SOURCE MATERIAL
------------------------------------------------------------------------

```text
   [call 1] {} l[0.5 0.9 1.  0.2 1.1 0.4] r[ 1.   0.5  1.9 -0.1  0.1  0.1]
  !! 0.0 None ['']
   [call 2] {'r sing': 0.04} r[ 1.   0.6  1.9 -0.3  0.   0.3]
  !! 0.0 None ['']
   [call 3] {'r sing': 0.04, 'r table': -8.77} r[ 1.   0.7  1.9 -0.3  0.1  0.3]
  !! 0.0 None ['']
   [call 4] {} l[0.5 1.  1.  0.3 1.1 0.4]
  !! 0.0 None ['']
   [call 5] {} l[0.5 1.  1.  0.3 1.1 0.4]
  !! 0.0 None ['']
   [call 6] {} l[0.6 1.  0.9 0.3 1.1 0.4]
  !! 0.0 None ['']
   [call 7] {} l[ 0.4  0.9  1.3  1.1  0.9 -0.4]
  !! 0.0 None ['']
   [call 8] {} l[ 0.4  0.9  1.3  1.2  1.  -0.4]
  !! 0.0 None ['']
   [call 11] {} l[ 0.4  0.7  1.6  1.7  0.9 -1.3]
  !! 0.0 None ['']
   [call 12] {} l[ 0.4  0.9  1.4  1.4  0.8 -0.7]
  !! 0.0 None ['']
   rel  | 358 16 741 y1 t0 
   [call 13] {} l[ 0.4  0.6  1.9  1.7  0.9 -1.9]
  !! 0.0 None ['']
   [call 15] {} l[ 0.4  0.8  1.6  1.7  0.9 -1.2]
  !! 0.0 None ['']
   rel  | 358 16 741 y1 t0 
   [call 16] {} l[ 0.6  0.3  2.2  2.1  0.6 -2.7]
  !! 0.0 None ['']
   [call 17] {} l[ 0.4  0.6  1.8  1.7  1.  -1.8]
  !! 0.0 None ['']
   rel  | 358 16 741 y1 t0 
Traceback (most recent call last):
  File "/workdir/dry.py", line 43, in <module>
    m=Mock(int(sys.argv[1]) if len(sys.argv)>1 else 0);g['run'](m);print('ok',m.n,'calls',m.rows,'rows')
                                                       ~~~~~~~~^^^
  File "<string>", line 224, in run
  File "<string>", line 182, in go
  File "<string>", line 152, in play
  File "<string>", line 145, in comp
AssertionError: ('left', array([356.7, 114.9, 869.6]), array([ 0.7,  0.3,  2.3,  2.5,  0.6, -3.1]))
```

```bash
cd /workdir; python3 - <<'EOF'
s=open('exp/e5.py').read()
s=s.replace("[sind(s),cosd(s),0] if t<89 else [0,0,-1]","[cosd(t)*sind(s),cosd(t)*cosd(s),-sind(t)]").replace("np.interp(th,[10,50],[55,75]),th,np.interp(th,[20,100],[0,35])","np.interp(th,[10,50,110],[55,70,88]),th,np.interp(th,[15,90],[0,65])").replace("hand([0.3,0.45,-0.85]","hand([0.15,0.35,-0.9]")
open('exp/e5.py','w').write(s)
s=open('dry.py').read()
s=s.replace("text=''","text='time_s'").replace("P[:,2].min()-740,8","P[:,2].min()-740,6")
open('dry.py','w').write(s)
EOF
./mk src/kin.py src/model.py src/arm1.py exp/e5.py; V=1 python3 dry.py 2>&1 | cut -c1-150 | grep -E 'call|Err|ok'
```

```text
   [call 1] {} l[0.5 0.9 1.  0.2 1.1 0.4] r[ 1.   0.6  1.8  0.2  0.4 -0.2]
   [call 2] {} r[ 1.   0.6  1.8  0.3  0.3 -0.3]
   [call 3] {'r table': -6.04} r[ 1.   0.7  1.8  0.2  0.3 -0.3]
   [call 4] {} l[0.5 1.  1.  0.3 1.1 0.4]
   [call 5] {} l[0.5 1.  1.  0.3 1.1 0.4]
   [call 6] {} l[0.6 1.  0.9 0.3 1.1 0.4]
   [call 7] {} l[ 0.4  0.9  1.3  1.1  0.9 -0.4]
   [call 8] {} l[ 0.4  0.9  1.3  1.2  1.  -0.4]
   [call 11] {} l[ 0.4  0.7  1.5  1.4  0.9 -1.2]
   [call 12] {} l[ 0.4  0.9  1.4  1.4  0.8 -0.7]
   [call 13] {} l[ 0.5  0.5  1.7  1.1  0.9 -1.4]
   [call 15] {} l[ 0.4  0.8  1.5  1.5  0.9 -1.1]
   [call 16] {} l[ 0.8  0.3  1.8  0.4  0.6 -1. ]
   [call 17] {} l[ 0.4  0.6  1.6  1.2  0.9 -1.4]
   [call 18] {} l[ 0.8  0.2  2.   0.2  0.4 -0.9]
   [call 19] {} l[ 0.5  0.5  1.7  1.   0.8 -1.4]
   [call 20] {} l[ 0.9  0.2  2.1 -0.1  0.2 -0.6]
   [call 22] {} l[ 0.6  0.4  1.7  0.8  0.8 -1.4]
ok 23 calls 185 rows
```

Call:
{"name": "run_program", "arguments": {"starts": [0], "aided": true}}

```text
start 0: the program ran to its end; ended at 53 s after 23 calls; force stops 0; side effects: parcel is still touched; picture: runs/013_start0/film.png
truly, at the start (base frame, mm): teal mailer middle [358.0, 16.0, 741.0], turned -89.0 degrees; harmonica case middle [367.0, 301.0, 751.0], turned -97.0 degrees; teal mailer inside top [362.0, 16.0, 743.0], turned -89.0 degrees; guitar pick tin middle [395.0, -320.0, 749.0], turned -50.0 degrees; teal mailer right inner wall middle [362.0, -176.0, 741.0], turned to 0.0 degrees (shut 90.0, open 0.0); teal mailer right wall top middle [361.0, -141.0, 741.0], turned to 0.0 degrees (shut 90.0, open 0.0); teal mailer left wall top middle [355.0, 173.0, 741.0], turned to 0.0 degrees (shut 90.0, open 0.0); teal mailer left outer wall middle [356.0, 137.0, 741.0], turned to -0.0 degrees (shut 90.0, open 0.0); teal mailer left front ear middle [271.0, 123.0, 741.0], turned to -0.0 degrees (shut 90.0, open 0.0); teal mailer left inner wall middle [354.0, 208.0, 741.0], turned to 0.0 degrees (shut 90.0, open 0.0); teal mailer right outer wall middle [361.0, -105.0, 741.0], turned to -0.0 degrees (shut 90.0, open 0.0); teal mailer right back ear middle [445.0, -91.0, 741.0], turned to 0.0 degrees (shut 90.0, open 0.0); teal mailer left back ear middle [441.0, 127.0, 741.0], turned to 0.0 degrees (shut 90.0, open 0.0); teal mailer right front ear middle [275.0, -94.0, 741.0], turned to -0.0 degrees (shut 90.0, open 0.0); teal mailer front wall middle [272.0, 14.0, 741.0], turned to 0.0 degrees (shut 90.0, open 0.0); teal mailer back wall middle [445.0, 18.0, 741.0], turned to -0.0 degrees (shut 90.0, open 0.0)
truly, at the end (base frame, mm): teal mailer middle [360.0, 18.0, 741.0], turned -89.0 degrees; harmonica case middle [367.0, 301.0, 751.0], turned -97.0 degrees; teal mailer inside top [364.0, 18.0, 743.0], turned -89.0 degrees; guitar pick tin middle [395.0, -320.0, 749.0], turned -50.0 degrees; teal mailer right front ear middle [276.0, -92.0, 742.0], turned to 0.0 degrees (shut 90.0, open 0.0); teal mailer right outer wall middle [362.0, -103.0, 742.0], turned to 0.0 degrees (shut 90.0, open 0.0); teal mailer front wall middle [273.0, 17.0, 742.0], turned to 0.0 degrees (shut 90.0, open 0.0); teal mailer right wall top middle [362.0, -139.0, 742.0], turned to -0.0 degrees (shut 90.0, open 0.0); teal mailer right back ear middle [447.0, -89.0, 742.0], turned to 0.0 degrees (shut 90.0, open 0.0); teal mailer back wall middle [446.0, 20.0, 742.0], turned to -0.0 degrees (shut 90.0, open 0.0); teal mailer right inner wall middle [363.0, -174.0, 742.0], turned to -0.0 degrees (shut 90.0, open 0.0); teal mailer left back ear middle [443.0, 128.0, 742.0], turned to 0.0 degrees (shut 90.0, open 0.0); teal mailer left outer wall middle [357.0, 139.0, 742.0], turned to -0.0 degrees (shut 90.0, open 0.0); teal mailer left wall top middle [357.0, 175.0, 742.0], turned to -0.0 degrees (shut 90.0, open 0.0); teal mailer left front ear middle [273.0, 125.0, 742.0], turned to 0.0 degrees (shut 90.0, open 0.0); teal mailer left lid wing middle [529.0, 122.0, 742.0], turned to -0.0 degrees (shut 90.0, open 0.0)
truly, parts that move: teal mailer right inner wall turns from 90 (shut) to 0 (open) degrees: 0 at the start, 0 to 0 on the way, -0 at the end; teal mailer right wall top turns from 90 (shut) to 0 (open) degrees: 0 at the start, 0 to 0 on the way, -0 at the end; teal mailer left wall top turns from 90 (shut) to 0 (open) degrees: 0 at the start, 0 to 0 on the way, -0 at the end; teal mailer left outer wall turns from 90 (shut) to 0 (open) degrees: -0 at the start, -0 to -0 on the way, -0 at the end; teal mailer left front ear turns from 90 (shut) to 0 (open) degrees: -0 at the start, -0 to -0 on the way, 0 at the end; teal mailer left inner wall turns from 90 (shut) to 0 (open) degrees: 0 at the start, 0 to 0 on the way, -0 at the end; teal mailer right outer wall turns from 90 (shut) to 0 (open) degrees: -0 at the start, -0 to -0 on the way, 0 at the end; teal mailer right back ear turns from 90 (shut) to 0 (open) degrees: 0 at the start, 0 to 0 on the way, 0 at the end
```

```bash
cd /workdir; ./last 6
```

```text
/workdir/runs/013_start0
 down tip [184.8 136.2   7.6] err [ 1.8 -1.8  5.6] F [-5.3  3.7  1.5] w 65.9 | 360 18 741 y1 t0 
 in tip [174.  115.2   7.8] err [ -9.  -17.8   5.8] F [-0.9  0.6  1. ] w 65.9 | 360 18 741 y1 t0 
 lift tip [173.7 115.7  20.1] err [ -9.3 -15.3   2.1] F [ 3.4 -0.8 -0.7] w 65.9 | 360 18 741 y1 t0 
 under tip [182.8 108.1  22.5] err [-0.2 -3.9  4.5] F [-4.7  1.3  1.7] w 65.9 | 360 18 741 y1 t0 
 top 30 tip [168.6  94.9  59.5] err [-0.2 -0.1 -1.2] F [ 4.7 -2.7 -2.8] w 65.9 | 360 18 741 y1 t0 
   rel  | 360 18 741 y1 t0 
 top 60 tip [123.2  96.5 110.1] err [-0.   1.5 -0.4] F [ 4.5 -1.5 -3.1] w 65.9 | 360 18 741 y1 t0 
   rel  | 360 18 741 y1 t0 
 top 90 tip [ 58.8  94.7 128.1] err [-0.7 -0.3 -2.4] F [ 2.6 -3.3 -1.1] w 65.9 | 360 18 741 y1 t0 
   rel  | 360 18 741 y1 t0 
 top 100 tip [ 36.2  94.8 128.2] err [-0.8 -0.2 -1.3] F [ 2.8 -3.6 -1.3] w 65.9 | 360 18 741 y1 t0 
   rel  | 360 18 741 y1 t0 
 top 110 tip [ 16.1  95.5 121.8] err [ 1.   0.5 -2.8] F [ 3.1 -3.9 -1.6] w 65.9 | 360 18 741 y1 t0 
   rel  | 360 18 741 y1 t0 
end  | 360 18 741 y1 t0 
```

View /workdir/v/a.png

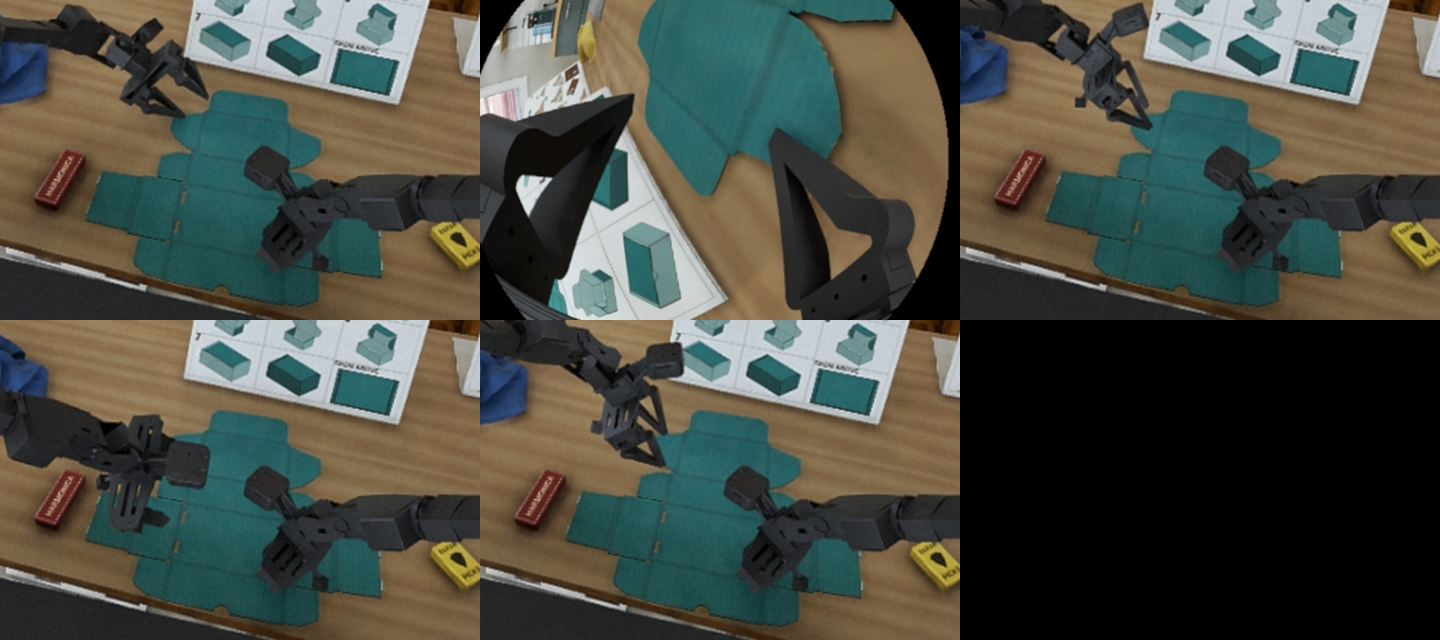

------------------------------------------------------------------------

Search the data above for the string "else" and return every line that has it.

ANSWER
    m=Mock(int(sys.argv[1]) if len(sys.argv)>1 else 0);g['run'](m);print('ok',m.n,'calls',m.rows,'rows')
s=s.replace("[sind(s),cosd(s),0] if t<89 else [0,0,-1]","[cosd(t)*sind(s),cosd(t)*cosd(s),-sind(t)]").replace("np.interp(th,[10,50],[55,75]),th,np.interp(th,[20,100],[0,35])","np.interp(th,[10,50,110],[55,70,88]),th,np.interp(th,[15,90],[0,65])").replace("hand([0.3,0.45,-0.85]","hand([0.15,0.35,-0.9]")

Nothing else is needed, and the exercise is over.